One can invest in high yield bonds. They are issued by companies who do not enjoy solid financial strength. Hence they promise to pay high returns to attract investors. Most investors find this option highly attractive and a diversified option.
Ongoing Annual Costs These are not just the Annual Management Charge (AMC), typically 1.5%, but since there are also other administrative costs such as trustee fees, legal and auditors costs etc, the figure to illustrate these is known as a Total Expense Ratio (TER). This can be, say, another 0.2%, and so you would think that the overall annual cost is therefore 1.7%. However, there is a missing cost which can double or even treble (or more) this amount, and it is very unlikely you would ever know about it, as the information tends to be buried in the paperwork you receive. These are costs that the fund incurs for trading – buying and selling stocks – known as Portfolio Transaction Costs (PTC), OR Portfolio Turnover Rate (PTR) and they are not included in the TER. The more active a fund manager is buying and selling stocks, the higher will be the costs incurred. They include: 1. Cost of Commissions – Stockbroker’s charges for executing and then clearing a trade 2. Spread Costs – The bid / offer spread is the difference between the prices at which shares can be sold and bought 3. Market Impact Costs – Costs which are incurred when the price changes as a result of the effort to buy or sell that stock 4. Cost of Tax – In the UK there is stamp duty to be paid with trading 5. Opportunity Costs – This is the cost of a delayed or missed trade One of the amazing things we find is that not only do investors not know about these extra costs that have an impact on the returns you will receive, but some financial advisers do not know about them either!
If you have an adviser, make sure you ask them what the Portfolio Turnover Rate is on your funds. So, how can you find out about these extra costs? Well, they are in the fund’s prospectus, and will show for the previous year what percentage of fund assets were traded. The FSA estimates that a 100% fund turnover in an equity fund in a year would cost the fund around 1.8 per cent. However, on a Fixed interest fund, costs tend to be much lower. Latest calculations from Financial Express Data has shown that the average UK Equity fund to February 2009 showed a figure of 95% fund turnover, meaning that these trading costs would add circa 1.7% to the annual costs of the funds. It should be noted that in some markets, such as Emerging or Far East funds for example, the PTR rate can add much higher costs than this, even as high as 9%. So why are these costs so important to know about? Very simply they bring ‘performance drag’ to the way your money grows. Let’s add these costs up: AMC – 1.5% TER – 0.2% (say) PTR – 1.7% Total – 3.4% pa So, your fund will have to perform at 3.4% pa to even stand still! That is one of the main reasons why there has been a lot more interest in index and passive funds, which have much lower PTRs, and usually lower costs generally.
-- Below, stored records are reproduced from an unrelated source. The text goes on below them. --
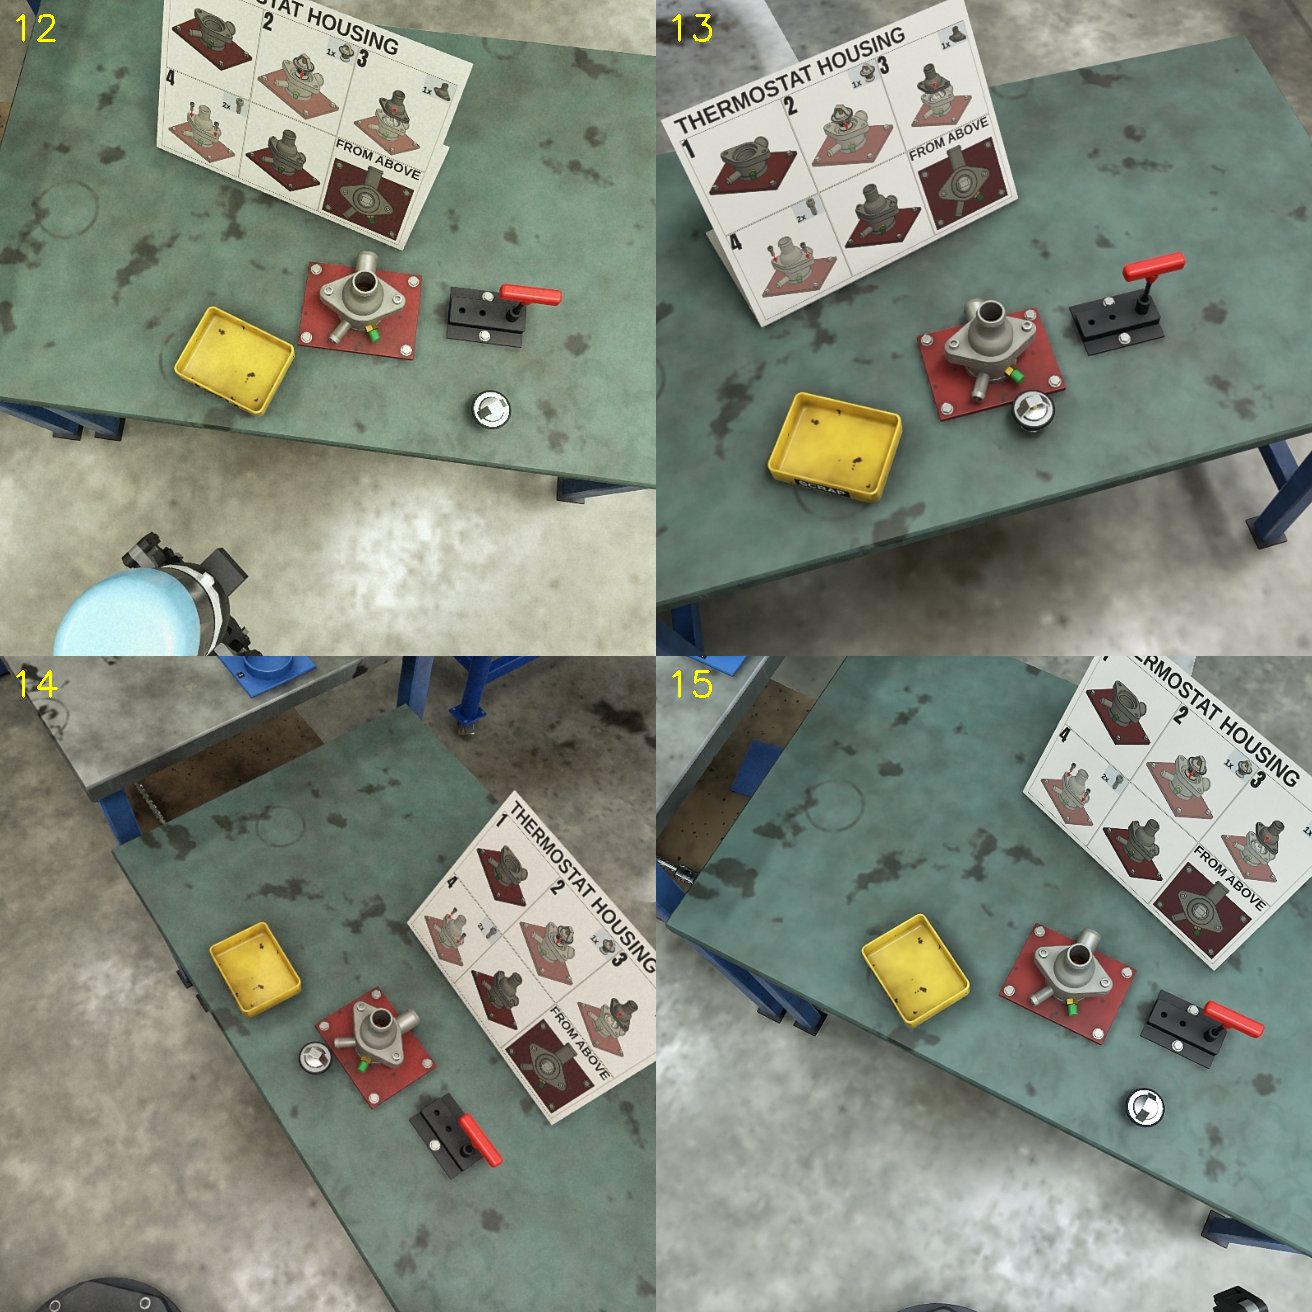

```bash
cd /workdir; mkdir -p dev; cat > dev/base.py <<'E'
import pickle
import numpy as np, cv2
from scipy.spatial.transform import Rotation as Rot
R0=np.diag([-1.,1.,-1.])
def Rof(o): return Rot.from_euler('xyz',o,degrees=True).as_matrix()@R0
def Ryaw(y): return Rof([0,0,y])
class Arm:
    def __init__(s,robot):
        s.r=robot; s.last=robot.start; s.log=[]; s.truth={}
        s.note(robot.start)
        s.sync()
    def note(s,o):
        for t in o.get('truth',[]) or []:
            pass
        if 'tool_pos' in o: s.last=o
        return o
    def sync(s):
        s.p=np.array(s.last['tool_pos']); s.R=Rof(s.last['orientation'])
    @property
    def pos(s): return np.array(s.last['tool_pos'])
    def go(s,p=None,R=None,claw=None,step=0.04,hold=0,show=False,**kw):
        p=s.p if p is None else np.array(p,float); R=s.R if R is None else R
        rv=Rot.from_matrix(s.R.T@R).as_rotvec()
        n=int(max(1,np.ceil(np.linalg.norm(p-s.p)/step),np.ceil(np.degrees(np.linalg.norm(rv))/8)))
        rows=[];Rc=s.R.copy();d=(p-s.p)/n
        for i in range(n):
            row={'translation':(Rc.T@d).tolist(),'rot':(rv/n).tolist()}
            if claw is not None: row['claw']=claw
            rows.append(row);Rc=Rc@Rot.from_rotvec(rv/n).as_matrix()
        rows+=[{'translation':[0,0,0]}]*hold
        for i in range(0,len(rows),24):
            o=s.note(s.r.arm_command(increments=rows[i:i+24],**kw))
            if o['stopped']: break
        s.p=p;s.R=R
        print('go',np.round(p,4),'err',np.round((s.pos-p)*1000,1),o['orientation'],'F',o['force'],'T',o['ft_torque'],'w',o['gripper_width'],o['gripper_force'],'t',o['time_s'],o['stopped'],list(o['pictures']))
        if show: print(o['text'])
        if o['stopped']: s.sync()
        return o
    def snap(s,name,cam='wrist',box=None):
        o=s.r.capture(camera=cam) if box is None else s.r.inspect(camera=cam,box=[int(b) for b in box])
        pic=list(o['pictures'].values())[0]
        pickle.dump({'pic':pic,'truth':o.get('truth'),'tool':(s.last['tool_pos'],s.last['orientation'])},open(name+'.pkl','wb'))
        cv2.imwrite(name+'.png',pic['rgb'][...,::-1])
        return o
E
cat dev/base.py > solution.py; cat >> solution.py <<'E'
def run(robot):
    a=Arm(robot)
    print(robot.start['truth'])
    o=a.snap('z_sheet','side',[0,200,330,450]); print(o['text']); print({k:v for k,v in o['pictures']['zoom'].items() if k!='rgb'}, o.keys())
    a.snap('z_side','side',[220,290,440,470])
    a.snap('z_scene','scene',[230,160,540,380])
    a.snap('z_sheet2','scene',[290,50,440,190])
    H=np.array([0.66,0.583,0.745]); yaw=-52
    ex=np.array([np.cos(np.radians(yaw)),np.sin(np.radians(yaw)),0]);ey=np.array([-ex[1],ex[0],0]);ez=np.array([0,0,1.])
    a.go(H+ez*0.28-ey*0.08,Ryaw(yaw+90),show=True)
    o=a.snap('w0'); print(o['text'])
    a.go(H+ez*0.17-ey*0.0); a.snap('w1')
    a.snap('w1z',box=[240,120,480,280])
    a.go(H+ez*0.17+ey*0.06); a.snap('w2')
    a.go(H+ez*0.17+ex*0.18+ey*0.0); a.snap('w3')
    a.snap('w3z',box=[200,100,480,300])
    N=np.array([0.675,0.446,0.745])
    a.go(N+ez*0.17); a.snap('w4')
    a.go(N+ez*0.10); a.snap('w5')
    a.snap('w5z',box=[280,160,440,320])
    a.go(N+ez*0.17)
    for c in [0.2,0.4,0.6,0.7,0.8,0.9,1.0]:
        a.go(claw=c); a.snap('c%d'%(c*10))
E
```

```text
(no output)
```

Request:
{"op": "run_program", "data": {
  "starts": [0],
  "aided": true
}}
In order to select the right high yield investment program, following are the factors that can better help you in this regard. The first point in this regard is research. If you are looking for the online investment options, make extensive research about whether the company you want to deal with is a real company or scam.
They want you to buy their funds because they ‘outperform the market’. However, as academic research constantly shows, very few funds do this year in year out, and although you can LOOK BACK and see a few funds that have done this out of thousands, try to do this LOOKING AHEAD! As Ron Ross, Ph.D., writer of ‘The Unbeatable Market’ said – “Active [investment] management is little more than a gigantic con game”. We feel that an adviser who is able to give you access to funds with lower overall costs, and is able to deliver a better investment experience on a sustainable basis should be rewarded for this. Invariably, we can also tell a new client the growth rate they need on their investments to achieve their goals that they have identified with us. Nine times out of ten we can reduce the risks they are currently taking, as the financial map we create gives us this capacity. We believe achieving your goals whilst taking the MINIMUM risk is a very sensible approach. As an example of how ‘performance drag’ can affect the returns you experience, a fund with costs that are, say, 1.5% per annum lower over 20 years, and using a 7% gross projected growth rate, you would find that the resulting fund would be around 30% higher.
Before investing in a closed end fund keep in mind that not all closed end funds are structured to pay income, and some can distribute principal as part of their monthly or quarterly distributions. Do the research carefully if your heart is set upon buying them, do so when they are selling at a discount.